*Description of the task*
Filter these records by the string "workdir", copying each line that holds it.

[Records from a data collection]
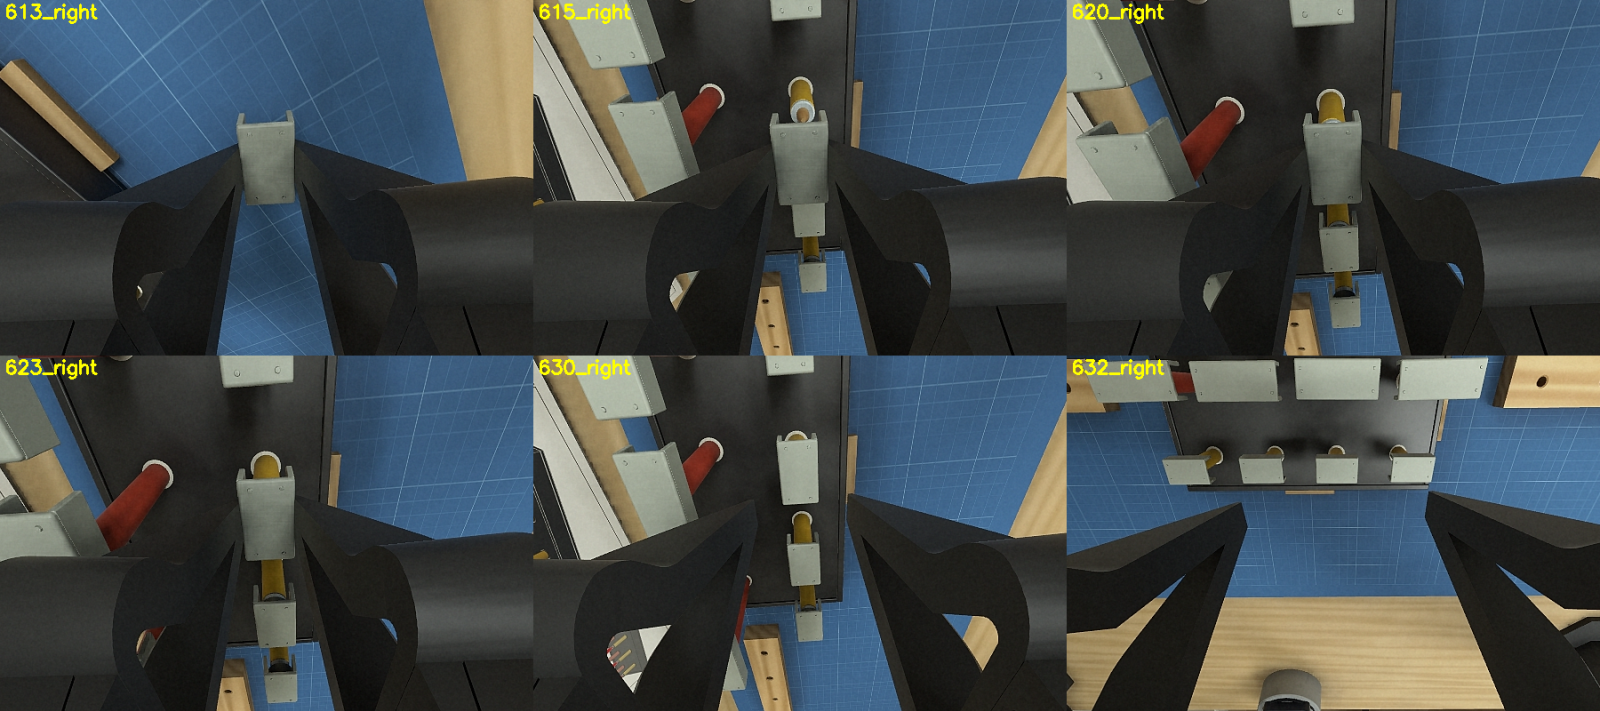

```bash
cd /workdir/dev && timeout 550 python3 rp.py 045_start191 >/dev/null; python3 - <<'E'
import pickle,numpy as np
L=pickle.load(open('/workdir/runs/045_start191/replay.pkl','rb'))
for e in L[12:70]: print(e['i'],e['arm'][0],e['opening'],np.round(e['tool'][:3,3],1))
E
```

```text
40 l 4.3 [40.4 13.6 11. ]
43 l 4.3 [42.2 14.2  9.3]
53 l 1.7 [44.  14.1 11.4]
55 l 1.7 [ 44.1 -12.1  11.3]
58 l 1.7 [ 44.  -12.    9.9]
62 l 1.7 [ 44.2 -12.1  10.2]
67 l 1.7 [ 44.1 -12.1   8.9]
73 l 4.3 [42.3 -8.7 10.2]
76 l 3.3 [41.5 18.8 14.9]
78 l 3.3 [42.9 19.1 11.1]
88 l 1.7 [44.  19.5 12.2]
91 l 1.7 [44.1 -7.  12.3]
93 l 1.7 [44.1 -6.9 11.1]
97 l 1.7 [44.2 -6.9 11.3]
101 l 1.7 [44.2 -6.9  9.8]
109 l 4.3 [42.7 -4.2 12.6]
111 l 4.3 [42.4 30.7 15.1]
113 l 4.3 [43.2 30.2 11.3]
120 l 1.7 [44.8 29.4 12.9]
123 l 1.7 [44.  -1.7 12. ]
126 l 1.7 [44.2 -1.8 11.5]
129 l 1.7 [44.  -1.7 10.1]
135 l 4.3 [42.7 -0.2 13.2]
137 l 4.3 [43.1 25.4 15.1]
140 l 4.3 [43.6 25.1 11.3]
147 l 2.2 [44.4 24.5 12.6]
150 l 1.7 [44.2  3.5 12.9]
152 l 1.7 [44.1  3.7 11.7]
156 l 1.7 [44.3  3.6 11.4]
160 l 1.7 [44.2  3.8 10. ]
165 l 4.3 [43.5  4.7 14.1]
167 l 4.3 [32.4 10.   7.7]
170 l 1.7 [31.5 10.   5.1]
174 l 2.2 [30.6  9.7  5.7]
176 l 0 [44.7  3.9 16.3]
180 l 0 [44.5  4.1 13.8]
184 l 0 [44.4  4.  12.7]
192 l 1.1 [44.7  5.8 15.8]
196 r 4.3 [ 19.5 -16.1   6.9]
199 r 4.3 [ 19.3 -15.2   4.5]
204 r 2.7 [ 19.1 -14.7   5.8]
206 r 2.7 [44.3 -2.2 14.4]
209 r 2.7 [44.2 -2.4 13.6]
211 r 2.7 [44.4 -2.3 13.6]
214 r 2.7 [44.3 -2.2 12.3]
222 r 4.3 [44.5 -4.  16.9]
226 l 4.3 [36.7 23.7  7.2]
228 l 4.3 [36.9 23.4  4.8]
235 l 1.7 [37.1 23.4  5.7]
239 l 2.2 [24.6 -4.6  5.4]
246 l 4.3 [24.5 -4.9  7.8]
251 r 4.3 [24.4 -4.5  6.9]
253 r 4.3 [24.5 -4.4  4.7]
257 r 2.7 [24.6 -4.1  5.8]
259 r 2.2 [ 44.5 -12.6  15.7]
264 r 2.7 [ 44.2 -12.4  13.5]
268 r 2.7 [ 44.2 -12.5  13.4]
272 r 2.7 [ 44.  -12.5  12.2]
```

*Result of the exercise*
cd /workdir/dev && timeout 550 python3 rp.py 045_start191 >/dev/null; python3 - <<'E'
L=pickle.load(open('/workdir/runs/045_start191/replay.pkl','rb'))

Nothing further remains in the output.